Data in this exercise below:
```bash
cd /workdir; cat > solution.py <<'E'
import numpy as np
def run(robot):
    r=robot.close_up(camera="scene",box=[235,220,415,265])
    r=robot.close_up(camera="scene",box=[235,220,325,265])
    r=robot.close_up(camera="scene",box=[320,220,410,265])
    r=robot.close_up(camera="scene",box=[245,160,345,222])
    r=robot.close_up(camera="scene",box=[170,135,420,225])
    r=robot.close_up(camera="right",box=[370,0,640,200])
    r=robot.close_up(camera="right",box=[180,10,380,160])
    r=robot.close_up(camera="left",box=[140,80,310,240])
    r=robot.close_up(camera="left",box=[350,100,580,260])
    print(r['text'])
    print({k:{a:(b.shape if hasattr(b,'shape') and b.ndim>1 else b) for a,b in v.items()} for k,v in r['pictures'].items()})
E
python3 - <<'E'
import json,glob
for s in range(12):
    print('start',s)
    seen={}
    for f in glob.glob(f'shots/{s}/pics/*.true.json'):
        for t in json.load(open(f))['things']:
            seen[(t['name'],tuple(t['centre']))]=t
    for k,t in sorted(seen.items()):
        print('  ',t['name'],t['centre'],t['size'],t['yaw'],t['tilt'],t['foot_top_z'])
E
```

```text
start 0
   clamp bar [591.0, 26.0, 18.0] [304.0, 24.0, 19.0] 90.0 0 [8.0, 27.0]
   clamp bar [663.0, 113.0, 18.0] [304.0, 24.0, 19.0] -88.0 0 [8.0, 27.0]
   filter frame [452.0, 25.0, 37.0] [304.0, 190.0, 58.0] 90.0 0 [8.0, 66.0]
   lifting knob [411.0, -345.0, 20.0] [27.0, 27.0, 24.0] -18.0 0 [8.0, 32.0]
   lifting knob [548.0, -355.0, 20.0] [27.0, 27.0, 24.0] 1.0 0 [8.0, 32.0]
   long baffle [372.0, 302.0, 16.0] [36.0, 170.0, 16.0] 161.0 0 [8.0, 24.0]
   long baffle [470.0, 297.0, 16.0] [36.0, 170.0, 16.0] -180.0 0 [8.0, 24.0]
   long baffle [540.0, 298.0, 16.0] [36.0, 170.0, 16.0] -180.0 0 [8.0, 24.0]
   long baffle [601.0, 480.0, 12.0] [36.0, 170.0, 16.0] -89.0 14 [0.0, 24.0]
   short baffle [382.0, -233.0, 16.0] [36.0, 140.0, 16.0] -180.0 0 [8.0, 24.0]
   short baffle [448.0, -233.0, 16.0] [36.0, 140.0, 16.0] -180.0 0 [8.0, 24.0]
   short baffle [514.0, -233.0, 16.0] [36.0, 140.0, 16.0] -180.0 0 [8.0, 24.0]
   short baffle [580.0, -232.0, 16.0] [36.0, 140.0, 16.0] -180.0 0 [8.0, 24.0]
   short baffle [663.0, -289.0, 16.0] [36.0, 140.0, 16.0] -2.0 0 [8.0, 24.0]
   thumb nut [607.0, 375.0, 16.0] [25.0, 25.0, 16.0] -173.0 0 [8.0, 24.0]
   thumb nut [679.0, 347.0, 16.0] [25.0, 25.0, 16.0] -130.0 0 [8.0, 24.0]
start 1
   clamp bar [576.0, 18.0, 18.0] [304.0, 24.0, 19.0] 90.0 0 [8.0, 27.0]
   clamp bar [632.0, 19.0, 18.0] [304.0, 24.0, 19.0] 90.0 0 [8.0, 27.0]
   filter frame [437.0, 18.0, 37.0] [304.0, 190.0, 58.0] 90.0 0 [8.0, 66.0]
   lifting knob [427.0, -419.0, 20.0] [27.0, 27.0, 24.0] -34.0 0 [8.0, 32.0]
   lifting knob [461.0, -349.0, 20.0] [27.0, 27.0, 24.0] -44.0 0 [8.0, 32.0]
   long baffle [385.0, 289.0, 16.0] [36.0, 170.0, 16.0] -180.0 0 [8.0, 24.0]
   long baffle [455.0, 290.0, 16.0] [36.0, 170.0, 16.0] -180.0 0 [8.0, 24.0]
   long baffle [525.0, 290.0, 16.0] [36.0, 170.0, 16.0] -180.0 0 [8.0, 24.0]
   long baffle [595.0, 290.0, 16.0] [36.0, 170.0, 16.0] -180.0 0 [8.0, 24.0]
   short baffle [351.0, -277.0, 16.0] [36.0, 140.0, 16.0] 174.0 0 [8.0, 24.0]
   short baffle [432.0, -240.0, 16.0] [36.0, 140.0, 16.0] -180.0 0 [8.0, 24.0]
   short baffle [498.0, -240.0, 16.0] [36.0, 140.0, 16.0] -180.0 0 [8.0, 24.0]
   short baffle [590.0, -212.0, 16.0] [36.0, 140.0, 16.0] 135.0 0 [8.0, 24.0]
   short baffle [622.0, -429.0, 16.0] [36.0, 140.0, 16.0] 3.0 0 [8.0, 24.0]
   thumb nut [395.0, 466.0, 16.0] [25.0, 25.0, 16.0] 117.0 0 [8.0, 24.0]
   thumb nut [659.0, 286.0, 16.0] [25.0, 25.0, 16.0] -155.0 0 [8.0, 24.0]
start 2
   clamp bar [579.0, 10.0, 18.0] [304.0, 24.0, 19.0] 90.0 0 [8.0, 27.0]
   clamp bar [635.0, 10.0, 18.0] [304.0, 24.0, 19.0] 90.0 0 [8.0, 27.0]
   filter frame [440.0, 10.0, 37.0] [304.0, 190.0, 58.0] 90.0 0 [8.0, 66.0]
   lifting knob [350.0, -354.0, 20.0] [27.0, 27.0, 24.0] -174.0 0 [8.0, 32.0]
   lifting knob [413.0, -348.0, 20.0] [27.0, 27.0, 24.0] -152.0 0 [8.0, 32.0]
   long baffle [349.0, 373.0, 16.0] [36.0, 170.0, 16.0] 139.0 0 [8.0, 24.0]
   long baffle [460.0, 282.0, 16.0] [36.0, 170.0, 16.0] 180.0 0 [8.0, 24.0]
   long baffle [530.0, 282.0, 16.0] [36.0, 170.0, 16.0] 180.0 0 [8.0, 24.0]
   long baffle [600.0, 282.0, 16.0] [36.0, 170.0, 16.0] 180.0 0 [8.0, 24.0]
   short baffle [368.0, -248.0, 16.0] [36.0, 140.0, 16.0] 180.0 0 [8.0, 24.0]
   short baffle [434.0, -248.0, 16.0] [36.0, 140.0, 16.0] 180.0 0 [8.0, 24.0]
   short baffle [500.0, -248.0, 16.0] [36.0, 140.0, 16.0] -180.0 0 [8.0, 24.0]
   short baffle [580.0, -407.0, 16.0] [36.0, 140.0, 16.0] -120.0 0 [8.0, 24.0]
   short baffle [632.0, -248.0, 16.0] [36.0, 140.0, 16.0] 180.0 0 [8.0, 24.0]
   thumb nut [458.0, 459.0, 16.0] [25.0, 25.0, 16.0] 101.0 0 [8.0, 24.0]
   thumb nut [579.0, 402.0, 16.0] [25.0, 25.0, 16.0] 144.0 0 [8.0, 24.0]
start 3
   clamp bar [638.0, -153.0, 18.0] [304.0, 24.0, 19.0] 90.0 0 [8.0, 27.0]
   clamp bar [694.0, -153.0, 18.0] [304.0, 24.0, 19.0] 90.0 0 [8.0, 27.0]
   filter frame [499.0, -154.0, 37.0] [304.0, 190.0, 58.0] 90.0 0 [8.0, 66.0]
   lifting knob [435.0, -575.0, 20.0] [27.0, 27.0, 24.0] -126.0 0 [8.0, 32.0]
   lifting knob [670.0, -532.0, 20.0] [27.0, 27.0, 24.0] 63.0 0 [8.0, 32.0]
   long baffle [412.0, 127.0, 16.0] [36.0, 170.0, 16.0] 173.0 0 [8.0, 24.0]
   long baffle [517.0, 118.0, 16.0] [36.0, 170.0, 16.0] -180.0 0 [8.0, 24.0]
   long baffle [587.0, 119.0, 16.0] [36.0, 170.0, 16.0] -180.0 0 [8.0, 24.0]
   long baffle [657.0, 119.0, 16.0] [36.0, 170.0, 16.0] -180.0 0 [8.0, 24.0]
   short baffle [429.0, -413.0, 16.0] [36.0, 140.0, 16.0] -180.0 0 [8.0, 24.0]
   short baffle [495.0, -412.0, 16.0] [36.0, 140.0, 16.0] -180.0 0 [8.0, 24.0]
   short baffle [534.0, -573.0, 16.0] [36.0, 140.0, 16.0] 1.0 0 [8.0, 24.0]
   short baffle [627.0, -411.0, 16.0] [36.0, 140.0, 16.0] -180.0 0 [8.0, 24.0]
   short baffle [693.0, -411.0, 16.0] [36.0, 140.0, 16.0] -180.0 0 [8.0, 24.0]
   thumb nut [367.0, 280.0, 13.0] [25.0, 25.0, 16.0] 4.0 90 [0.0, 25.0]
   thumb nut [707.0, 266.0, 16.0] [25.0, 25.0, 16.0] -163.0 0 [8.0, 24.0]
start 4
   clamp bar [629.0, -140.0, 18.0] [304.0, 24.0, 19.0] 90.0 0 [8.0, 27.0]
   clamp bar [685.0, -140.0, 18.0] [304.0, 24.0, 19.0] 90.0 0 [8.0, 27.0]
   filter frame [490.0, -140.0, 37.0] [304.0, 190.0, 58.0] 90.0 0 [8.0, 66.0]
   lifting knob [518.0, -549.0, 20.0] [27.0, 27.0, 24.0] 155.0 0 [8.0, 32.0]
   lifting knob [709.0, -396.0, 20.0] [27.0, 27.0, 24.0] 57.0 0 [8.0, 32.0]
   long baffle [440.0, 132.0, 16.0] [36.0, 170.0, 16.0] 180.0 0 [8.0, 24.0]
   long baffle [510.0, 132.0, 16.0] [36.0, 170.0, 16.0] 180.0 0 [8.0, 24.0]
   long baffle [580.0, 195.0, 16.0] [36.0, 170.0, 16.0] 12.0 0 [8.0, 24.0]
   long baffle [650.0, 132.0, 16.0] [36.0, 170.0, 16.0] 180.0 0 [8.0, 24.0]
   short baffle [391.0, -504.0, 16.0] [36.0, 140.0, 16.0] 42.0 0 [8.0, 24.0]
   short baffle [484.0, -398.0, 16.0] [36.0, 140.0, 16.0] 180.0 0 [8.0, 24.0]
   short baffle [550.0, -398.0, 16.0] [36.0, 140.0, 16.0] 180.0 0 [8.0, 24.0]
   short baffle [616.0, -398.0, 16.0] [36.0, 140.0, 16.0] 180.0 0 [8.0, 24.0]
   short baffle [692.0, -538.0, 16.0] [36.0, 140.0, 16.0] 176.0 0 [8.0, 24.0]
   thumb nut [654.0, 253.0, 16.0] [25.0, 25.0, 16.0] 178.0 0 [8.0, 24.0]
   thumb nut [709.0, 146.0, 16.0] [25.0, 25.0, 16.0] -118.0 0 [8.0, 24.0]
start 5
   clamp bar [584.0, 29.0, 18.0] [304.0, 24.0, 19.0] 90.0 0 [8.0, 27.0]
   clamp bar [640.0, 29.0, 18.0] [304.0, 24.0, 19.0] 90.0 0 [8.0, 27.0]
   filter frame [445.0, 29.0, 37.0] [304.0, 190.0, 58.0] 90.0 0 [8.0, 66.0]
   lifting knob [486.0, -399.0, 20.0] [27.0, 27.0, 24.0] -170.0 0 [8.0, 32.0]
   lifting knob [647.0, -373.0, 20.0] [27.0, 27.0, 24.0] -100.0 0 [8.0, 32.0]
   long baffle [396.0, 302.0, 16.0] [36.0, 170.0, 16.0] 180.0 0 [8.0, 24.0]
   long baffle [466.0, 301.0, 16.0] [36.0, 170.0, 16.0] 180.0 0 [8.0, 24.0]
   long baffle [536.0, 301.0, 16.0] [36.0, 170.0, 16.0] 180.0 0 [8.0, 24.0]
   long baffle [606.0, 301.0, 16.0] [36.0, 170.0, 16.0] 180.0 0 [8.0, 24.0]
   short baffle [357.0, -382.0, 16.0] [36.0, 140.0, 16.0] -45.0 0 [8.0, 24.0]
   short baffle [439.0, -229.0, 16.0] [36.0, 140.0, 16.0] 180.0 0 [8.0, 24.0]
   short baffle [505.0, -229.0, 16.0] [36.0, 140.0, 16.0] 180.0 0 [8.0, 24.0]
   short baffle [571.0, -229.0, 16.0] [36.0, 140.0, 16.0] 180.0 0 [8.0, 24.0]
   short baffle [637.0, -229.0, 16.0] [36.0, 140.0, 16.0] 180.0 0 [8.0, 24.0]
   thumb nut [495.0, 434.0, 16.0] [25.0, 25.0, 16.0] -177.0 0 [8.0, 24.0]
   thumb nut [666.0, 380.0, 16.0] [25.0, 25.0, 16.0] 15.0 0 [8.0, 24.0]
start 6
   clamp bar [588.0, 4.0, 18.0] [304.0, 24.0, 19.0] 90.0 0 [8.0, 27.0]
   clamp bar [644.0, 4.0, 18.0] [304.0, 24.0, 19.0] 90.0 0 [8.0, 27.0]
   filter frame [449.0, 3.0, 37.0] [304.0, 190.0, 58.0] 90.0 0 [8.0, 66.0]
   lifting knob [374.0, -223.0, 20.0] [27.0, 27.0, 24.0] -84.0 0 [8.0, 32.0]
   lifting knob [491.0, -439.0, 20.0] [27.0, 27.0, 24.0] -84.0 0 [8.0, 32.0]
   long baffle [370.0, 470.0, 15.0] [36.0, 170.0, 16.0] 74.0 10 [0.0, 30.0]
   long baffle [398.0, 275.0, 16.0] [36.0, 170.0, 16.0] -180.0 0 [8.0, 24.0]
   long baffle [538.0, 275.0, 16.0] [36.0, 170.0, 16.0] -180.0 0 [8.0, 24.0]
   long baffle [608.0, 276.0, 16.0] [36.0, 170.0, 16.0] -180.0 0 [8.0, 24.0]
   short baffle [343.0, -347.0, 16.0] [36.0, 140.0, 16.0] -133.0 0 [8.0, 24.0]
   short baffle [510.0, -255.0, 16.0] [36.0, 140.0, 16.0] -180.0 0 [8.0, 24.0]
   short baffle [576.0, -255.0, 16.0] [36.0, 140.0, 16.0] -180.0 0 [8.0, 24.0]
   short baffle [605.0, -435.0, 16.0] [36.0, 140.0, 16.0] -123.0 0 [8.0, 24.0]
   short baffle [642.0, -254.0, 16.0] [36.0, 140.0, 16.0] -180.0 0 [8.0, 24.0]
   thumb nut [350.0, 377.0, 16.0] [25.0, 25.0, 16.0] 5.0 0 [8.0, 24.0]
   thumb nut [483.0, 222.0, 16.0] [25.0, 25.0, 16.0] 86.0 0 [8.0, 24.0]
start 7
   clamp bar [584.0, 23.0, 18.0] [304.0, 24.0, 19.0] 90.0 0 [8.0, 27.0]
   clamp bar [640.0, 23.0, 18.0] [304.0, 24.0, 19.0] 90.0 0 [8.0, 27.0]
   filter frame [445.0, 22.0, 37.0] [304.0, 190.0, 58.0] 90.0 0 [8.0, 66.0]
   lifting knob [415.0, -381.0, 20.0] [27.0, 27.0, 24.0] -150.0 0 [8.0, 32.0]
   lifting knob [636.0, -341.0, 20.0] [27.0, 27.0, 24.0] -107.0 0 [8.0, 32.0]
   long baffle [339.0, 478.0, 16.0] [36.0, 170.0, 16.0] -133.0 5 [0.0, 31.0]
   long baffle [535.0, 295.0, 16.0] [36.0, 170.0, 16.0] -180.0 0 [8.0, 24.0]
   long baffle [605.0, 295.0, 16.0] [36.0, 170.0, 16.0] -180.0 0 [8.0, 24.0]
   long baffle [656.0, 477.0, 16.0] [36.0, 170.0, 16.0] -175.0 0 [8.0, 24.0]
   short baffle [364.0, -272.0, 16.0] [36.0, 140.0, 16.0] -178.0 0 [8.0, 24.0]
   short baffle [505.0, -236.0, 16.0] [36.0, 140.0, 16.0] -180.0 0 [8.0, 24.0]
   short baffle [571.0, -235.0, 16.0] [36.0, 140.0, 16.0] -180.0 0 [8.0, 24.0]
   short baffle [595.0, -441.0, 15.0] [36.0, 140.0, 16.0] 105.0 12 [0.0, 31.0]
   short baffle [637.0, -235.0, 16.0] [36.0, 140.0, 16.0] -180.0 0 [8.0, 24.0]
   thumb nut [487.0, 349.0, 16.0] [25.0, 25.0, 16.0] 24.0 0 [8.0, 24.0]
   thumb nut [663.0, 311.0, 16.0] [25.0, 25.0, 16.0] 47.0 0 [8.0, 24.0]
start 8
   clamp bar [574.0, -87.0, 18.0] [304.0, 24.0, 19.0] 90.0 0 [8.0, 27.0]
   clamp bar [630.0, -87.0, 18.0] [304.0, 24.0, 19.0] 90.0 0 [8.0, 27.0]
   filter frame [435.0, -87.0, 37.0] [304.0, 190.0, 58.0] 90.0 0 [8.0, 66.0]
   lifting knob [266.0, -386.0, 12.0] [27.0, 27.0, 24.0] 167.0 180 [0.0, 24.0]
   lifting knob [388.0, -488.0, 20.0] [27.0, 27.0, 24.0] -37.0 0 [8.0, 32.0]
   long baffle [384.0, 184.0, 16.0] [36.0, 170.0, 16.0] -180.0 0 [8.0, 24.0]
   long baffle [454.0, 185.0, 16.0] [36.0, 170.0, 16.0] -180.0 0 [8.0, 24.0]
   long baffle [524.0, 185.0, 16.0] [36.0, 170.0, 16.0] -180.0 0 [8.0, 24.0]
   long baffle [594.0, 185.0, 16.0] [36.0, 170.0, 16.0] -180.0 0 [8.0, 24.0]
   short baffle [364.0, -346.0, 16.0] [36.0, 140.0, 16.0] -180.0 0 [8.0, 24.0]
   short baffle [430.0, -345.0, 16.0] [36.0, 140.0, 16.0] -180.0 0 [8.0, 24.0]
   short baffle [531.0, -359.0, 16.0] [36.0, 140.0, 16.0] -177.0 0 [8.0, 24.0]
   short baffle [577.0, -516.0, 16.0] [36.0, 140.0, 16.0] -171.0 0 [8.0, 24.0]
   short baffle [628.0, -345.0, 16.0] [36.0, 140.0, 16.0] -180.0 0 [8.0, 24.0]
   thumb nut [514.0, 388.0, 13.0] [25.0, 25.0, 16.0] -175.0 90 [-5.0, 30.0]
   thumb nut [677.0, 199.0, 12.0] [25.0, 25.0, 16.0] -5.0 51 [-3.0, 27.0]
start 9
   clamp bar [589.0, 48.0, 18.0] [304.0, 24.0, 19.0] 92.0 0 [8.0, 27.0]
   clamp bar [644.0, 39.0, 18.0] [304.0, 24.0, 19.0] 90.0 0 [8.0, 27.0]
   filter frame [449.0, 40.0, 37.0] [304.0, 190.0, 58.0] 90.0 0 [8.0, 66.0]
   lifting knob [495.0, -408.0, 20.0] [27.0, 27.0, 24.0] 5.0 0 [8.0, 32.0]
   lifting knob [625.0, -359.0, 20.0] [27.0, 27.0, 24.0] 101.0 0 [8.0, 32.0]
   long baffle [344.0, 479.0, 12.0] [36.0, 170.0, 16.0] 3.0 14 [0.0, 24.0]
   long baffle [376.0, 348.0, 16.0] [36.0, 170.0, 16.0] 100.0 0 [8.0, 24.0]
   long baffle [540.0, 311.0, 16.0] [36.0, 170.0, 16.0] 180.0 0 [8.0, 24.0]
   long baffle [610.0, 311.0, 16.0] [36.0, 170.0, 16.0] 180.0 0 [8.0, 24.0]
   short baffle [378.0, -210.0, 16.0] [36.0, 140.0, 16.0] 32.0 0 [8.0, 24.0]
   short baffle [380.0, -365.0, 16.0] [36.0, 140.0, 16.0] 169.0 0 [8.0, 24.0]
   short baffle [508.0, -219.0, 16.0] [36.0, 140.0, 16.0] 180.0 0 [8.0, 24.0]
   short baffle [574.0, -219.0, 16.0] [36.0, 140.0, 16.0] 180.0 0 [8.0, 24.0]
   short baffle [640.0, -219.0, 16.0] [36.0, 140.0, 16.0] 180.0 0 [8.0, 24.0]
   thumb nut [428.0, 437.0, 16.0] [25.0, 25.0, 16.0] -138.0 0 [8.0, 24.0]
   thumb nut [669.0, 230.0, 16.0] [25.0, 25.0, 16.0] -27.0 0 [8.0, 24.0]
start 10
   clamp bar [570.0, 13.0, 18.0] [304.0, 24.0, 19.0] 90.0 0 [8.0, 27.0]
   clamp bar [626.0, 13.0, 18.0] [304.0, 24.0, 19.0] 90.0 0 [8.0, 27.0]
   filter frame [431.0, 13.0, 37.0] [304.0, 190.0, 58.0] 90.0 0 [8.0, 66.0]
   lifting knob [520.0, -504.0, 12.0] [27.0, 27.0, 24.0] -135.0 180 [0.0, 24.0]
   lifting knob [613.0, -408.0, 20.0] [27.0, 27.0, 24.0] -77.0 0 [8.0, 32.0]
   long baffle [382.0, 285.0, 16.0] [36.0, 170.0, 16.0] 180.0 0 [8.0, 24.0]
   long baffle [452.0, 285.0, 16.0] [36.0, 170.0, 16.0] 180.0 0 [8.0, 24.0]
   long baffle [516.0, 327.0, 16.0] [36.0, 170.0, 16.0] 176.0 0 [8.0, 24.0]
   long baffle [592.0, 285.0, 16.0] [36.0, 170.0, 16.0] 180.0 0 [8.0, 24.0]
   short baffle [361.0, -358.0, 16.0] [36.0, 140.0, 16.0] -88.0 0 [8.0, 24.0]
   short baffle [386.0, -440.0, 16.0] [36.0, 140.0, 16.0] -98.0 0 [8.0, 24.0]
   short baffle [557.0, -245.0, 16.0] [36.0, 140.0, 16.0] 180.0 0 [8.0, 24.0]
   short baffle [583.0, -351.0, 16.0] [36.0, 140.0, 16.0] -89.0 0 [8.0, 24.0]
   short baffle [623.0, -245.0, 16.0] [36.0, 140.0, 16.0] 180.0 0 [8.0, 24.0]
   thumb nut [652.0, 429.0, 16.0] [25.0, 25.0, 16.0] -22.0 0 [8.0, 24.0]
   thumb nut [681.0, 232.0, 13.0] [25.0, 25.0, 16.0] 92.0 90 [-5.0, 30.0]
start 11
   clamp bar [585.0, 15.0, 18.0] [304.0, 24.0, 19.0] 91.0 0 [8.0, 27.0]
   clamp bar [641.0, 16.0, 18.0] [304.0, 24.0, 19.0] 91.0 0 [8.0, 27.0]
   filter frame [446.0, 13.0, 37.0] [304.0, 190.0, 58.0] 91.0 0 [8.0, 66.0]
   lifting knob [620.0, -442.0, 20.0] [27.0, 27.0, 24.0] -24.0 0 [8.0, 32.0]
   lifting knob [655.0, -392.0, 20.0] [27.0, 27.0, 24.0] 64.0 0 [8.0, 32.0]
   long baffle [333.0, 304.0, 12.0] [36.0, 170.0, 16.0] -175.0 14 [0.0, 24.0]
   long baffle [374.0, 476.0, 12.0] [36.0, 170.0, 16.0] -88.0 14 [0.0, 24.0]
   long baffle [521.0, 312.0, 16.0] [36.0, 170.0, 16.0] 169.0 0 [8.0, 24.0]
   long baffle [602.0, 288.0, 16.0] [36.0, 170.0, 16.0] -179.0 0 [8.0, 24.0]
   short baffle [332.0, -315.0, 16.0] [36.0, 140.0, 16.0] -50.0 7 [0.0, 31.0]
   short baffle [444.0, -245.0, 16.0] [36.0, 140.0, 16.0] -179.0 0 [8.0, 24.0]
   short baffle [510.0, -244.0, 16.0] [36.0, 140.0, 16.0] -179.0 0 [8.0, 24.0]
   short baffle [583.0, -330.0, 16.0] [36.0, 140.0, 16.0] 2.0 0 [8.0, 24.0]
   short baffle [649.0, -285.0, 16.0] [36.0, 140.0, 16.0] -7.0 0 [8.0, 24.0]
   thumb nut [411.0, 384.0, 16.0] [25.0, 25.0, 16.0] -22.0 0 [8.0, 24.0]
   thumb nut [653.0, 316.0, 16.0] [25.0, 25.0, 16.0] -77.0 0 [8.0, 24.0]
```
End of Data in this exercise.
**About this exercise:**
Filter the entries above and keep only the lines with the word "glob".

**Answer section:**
import json,glob
    for f in glob.glob(f'shots/{s}/pics/*.true.json'):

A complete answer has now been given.